Sebastianelli A, Spatafora P, Frizzi J, Saleh O, De Nunzio C, Tubaro A, Vignozzi L, Maggi M, Serni S, McVary KT, Kaplan SA, Gravas S, Chapple C, Gacci M. Which Drug to Discontinue 3 Months After Combination Therapy of Tadalafil plus Tamsulosin for Men with Lower Urinary Tract Symptom and Erectile Dysfunction? Results of a Prospective Observational Trial.
Eur Urol Focus 2019;
7:432-439. [PMID:
31606473 DOI:
10.1016/j.euf.2019.09.015]
[Citation(s) in RCA: 3] [Impact Index Per Article: 0.6] [Reference Citation Analysis] [Abstract] [Key Words] [Track Full Text] [Journal Information] [Subscribe] [Scholar Register] [Received: 07/17/2019] [Revised: 09/08/2019] [Accepted: 09/24/2019] [Indexed: 12/18/2022]
Abstract
BACKGROUND
Safety and efficacy of tamsulosin and tadalafil for men with benign prostatic enlargement (BPE) and/or erectile dysfunction (ED) are defined. However, there are only a few pilot studies on combination therapy with these drugs for men with lower urinary tract symptom (LUTS)/BPE and ED. Moreover, preliminary reports are limited to 12 wk, without any information about subsequent therapies.
OBJECTIVE
To evaluate the impact of discontinuation of tamsulosin versus tadalafil 12 wk after combination therapy.
DESIGN, SETTING, AND PARTICIPANTS
Fifty consecutive patients with moderate-to-severe LUTS (International Prostate Symptom Score [IPSS] > 7) and mild-to-severe ED (International Index of Erectile Function-5 [IIEF-5] < 22) were treated with combination therapy (tamsulosin 0.4mg/d plus tadalafil 5mg/d) for 12 wk. After 12 wk, 25 patients discontinued tamsulosin (Group TAD), while 25 patients discontinued tadalafil (Group TAM).

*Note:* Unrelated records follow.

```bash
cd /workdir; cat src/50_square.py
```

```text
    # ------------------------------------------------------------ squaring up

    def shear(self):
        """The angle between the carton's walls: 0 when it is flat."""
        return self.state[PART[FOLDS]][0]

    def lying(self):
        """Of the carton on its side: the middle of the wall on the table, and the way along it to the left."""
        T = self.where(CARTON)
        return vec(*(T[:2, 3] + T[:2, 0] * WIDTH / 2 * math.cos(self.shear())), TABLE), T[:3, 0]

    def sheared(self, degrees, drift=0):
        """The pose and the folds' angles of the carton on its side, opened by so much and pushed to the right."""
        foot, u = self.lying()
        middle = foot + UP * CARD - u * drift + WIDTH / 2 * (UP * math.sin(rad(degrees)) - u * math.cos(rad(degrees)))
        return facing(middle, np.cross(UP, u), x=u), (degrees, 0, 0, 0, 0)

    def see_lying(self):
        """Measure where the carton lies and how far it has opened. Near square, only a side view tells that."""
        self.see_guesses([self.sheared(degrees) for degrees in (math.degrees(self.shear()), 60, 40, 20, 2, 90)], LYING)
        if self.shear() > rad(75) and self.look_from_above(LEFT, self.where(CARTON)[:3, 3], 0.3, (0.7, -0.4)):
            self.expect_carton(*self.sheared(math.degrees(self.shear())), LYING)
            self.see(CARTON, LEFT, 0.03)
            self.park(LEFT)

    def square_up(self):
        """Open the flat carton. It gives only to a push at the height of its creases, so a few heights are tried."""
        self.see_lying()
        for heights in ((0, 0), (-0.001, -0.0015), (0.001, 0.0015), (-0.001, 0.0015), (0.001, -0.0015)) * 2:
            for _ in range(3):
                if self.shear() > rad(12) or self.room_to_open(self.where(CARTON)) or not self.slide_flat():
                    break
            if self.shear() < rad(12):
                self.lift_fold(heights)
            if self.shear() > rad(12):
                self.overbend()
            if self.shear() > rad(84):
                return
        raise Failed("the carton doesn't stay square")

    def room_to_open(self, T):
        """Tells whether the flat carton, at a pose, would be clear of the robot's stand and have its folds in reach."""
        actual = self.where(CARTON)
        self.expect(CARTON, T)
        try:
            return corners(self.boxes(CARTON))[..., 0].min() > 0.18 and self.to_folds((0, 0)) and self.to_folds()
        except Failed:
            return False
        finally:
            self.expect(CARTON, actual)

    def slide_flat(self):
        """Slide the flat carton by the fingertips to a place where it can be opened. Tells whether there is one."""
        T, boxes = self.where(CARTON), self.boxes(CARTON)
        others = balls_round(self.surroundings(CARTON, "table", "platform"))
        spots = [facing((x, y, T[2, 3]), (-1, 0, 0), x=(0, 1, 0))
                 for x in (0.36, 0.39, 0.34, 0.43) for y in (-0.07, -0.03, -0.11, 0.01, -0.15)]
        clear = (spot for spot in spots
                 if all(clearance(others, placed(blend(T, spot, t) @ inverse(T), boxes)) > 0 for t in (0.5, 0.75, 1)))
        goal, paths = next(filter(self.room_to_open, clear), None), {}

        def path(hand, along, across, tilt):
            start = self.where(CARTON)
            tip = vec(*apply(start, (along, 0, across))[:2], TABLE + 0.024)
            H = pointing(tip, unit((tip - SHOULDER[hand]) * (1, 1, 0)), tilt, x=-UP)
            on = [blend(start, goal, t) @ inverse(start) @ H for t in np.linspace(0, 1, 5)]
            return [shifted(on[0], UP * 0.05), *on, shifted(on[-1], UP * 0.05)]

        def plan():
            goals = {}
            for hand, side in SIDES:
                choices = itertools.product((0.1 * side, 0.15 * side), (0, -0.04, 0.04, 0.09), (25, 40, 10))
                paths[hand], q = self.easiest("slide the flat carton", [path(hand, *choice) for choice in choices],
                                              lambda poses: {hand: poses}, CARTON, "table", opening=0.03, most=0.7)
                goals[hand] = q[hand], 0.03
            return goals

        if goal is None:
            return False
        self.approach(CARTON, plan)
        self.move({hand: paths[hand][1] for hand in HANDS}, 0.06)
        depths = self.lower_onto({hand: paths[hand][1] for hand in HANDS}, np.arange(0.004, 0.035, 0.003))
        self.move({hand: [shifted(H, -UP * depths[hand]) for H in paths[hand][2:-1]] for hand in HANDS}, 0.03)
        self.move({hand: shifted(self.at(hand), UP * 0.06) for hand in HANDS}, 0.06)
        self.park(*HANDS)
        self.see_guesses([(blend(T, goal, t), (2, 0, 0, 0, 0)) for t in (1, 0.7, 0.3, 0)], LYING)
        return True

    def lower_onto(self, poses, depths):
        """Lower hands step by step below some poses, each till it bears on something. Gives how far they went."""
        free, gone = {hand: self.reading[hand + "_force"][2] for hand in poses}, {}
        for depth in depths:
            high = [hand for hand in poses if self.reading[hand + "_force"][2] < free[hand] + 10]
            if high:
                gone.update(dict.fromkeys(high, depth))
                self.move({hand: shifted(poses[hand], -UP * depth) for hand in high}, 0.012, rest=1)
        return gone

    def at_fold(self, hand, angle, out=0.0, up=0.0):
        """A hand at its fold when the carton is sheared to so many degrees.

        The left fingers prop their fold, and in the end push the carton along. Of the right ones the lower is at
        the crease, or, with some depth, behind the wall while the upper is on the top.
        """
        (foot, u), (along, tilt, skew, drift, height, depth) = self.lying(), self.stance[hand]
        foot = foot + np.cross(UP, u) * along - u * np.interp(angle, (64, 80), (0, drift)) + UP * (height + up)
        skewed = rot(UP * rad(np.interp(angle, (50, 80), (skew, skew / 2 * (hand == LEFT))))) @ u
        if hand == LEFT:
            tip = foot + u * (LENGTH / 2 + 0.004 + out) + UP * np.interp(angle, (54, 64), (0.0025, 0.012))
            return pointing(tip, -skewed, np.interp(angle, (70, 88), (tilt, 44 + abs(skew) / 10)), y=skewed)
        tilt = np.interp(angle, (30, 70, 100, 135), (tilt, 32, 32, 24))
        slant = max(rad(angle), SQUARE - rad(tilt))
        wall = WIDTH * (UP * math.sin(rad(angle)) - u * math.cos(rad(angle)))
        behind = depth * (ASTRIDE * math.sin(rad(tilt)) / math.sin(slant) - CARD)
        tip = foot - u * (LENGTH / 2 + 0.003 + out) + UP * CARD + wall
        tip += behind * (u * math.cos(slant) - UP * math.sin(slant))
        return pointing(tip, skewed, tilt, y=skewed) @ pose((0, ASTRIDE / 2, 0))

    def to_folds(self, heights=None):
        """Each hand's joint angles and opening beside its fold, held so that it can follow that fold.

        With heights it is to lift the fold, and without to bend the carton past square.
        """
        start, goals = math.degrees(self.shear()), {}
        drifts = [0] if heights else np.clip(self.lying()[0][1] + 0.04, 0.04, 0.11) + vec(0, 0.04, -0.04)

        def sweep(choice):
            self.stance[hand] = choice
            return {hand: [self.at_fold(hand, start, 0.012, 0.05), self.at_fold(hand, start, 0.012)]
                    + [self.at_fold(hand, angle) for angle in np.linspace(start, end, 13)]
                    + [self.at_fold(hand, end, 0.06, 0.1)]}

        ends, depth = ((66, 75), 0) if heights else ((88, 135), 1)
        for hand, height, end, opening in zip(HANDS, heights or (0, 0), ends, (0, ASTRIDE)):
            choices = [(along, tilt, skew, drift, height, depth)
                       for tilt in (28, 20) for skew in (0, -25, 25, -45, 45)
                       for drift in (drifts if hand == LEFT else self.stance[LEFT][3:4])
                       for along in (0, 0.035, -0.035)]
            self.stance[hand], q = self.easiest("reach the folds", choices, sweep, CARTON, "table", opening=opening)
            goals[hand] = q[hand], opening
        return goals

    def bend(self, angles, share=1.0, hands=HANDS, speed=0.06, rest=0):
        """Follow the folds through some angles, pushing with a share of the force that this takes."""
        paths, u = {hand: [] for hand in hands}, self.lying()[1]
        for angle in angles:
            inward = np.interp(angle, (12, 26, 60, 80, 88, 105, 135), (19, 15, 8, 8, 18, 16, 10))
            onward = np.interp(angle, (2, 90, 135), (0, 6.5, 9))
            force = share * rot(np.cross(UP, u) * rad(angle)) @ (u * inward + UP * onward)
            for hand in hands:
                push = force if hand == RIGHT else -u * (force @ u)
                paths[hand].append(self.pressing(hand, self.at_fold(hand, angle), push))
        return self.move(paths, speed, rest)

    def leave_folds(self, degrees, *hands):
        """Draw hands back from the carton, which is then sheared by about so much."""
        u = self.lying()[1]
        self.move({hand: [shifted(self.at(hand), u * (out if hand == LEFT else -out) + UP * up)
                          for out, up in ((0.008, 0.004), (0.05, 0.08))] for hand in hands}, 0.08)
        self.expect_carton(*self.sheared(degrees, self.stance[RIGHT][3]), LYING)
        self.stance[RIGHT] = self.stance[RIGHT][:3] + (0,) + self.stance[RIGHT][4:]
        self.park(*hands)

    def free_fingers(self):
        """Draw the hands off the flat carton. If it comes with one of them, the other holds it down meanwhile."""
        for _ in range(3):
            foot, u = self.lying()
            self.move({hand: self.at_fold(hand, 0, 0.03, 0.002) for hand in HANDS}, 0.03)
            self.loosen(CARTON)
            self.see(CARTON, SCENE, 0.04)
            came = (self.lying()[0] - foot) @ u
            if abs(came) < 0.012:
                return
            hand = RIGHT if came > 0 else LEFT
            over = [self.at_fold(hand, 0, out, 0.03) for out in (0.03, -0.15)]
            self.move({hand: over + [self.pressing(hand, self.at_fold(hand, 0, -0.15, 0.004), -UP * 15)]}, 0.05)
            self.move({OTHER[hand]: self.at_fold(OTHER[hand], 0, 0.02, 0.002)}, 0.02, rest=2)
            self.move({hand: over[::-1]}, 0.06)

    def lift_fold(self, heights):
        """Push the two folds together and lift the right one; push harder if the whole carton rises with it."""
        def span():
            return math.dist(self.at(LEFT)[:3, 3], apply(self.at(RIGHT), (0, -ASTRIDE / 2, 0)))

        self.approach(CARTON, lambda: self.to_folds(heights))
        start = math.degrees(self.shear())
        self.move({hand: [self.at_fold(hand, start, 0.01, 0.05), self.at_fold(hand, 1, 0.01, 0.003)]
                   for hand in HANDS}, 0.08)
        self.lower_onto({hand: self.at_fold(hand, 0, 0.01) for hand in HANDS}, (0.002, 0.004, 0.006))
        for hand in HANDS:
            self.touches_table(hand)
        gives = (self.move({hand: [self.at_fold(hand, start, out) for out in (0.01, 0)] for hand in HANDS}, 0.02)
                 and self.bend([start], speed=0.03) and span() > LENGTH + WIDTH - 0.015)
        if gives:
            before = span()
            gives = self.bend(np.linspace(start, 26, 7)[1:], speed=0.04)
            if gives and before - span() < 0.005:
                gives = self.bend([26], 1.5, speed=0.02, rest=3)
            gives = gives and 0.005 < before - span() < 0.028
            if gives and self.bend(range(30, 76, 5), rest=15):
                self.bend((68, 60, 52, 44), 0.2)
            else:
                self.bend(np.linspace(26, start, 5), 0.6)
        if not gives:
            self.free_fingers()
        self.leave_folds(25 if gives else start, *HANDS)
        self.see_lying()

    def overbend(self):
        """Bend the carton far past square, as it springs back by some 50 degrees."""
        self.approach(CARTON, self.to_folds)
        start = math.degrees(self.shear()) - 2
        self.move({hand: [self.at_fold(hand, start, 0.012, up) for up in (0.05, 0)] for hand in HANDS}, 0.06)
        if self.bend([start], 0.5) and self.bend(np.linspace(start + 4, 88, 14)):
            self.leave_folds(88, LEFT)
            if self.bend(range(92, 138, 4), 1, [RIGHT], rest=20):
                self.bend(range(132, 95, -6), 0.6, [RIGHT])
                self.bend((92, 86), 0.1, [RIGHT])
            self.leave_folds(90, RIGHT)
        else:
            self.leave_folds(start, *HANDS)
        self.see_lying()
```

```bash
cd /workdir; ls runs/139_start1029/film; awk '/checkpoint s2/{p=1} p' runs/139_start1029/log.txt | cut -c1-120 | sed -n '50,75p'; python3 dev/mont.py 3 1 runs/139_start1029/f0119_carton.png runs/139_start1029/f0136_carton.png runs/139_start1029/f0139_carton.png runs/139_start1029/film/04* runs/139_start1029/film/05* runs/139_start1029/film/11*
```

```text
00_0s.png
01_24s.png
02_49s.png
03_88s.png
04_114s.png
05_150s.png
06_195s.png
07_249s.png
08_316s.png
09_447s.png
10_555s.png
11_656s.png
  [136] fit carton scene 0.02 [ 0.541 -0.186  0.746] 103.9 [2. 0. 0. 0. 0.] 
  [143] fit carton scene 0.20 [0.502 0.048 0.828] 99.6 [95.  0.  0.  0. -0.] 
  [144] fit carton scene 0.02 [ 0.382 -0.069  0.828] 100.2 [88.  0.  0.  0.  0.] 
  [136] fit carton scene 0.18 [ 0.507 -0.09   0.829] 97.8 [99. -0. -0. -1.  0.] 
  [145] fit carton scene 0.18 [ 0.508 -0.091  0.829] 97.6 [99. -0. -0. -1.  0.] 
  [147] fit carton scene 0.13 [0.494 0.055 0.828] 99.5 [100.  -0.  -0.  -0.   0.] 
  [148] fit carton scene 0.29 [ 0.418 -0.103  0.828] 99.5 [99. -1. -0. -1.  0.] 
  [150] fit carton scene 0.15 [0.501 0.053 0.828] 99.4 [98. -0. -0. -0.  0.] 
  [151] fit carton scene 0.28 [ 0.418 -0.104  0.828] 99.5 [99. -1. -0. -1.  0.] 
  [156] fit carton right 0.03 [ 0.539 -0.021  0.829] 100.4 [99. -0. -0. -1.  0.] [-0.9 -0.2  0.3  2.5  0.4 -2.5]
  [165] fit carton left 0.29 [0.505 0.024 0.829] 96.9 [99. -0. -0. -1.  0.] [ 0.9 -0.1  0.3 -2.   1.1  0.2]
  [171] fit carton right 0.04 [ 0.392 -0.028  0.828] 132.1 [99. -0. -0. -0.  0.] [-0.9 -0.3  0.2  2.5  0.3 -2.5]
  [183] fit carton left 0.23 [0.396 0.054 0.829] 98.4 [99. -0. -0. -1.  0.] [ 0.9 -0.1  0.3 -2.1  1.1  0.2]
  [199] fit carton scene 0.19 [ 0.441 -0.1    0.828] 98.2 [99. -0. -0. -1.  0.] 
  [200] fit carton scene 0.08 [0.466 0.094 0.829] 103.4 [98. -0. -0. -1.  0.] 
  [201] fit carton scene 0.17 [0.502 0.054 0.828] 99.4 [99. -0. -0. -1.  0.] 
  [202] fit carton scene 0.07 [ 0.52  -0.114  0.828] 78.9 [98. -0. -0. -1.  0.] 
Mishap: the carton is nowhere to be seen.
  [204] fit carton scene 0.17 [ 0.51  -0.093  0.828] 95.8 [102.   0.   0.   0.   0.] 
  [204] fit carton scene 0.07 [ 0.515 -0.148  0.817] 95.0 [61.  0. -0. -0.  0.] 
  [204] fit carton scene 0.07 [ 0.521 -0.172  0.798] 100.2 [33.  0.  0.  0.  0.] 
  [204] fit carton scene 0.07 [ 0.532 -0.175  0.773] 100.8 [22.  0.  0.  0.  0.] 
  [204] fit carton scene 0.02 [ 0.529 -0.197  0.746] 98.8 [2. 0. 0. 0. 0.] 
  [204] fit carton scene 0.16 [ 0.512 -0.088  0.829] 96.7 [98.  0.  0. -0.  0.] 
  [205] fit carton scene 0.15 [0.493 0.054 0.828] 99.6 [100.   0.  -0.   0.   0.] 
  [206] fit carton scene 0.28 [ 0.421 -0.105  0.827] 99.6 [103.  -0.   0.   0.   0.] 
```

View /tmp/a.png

OUTCOME MEASUREMENTS AND STATISTICAL ANALYSIS
Efficacy variables were IPSS (total, voiding, storage) and IIEF-5. Paired samples t test and analysis of variance were used.
RESULTS AND LIMITATIONS
Groups TAD and TAM presented similar features (age, BMI, metabolic profile) including symptoms scores at baseline. Similar and significant improvements in IPSS (total, voiding, and storage) and IIEF-5 were recorded in both groups after 12 wk of combination therapy (all p< 0.001). Total IPSS was similar between the two groups at the end of the trial. However, we found between-group significant differences from baseline to 24 wk and from 12 to 24 wk in storage-IPSS (Group TAD: -3.32 vs Group TAM: -1.24, p= 0.002; Group TAD: +0.24 vs Group TAM: +1.20, p= 0.040, respectively) and in IIEF-5 (Group TAD: +4.64 vs Group TAM: +0.16, p< 0.001; Group TAD: -1.64 vs Group TAM: -4.40, p= 0.003). No significant treatment-related adverse event was recorded in both groups.
CONCLUSIONS
After 12 wk of combination therapy, monotherapy with tadalafil for further 12 wk allows to preserve the improvement of storage IPSS and IIEF-5, in addition to total IPSS.
PATIENT SUMMARY
In this report we evaluated the discontinuation of tamsulosin or tadalafil after 12 wk of combination therapy. We found that tadalafil monotherapy, for a further 12 wk, aids in retaining the improvement of storage symptoms and erectile function.